US President Barack Obama was scheduled to return to the Gulf of Mexico coast yesterday, insisting he’s in charge of efforts to shut down what is now estimated as the worst oil spill in US history, but admitting the government doesn’t have the technology or expertise and must rely on BP.
BP yesterday said the cost of the disaster now was US$930 million, up from a US$760 million estimate on Monday. The cost is sure to multiply with clean-up of the spill, which has now surpassed the Exxon Valdez disaster off the Alaska coast in 1989.
Yesterday’s trip was to be Obama’s second visit to the Gulf in the more than five weeks since a rig explosion killed 11 workers and unleashed the oil from a well head 1.6km down.
PHOTO: EPA
His tour comes just a day after he vowed to “get this fixed” as criticism swelled over what many Americans see as a slow government response to one of the country’s biggest environmental catastrophes.
Even his 11-year-old daughter Malia is weighing in, asking, “Did you plug the hole yet, Daddy?” Obama told reporters.
Obama seized ownership on Thursday of what he called a “tremendous catastrophe,” after weeks of allowing Cabinet members take the public lead.
“I take responsibility. It is my job to make sure that everything is done to shut this down,” Obama said at a White House news conference dominated by the spill.
Even at the lowest estimate — 68 million liters — the Gulf spill has far surpassed the Exxon Valdez disaster, in which a tanker ran aground in Alaska, spilling nearly 42 million liters.
Asked about inevitable comparisons between his administration’s handling of the disaster with his predecessor’s response to Hurricane Katrina in 2005, which flooded New Orleans and other areas, Obama said: “I’ll leave it to you guys to make those comparisons. ... What I’m thinking about is, how do you solve the problem?”

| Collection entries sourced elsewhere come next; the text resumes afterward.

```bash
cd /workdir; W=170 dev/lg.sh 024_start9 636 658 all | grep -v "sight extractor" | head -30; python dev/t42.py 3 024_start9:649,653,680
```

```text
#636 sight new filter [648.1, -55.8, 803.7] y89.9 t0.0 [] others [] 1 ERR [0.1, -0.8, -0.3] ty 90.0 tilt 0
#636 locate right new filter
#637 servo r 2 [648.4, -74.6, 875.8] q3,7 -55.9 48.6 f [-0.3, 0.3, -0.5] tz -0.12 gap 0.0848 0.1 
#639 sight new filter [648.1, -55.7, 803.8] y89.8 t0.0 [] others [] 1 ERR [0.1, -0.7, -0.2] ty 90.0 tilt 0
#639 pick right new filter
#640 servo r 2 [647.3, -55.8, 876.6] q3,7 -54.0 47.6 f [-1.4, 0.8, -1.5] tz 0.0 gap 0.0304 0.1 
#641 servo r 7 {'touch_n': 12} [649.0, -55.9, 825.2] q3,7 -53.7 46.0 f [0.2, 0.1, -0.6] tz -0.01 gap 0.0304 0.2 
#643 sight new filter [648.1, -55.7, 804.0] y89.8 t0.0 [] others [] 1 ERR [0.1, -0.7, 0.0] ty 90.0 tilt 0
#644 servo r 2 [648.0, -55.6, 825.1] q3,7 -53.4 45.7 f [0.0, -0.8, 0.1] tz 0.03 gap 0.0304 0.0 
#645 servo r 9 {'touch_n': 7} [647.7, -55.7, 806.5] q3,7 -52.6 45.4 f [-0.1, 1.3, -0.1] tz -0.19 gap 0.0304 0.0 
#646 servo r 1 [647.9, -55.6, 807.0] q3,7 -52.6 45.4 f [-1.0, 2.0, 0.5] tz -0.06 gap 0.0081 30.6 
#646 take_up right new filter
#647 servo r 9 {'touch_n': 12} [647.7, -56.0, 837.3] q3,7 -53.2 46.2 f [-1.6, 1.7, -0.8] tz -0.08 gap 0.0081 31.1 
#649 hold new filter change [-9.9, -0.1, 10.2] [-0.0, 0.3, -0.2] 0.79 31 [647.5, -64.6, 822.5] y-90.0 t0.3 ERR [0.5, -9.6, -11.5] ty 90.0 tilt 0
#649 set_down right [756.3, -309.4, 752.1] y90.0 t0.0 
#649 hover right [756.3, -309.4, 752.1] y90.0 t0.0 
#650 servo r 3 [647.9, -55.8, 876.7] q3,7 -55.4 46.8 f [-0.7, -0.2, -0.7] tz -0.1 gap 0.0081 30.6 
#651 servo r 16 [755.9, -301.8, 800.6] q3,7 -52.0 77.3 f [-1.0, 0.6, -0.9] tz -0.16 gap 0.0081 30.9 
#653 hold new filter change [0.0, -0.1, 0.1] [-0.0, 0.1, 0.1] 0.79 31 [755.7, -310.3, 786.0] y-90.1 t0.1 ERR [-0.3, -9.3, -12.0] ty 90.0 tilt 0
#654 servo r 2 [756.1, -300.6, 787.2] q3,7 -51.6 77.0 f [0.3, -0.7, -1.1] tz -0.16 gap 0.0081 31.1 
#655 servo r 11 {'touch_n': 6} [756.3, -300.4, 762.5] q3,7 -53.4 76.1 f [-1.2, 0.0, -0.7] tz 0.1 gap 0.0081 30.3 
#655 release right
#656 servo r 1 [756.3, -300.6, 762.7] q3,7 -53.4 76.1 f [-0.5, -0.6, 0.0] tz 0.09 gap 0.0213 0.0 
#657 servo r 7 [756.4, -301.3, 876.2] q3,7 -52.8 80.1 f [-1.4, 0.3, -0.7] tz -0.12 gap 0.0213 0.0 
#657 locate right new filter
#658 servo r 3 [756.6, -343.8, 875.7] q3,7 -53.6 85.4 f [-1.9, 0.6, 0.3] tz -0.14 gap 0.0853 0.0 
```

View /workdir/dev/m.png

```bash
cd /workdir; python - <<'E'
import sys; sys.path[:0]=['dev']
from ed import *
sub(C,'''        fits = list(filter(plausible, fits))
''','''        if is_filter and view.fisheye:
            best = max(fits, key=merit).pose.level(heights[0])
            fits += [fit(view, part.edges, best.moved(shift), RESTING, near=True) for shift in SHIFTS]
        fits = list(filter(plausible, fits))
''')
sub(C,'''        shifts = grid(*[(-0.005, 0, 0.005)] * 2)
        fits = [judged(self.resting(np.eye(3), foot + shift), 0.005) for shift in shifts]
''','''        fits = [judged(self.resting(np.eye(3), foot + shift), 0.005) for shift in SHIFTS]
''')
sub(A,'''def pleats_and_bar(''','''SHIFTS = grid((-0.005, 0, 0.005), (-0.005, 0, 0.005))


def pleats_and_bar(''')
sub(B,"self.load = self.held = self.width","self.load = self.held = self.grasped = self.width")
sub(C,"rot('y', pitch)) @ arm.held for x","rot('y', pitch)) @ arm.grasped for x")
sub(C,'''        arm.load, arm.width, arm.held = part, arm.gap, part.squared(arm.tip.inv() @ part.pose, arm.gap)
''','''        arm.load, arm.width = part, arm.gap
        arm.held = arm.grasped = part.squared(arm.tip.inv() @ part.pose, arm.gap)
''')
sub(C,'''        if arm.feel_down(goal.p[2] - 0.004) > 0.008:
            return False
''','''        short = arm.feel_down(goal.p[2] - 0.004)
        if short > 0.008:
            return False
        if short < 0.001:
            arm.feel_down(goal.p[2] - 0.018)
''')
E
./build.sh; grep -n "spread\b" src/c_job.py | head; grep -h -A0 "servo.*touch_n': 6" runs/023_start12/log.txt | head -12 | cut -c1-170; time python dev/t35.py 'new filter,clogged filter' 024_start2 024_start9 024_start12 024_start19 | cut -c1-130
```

Conceding that “people are going to be frustrated” until the well is capped, Obama said he would use the full force of the federal government to extract damages from BP.
“We will demand they pay every dime they owe for the damage they’ve done and the painful losses they’ve caused,” Obama said.
The quandary for Obama, however, is that the federal government lacks the tools and technology to solve the deep-sea disaster and depends on BP to find the way to stanch the flow.
While making clear he was leading the response, Obama acknowledged some things could have been better handled.
He said his administration didn’t act with “sufficient urgency” prior to the spill to clean up the Minerals Management Service, accused of corruption and poor regulation of drilling rigs and wells.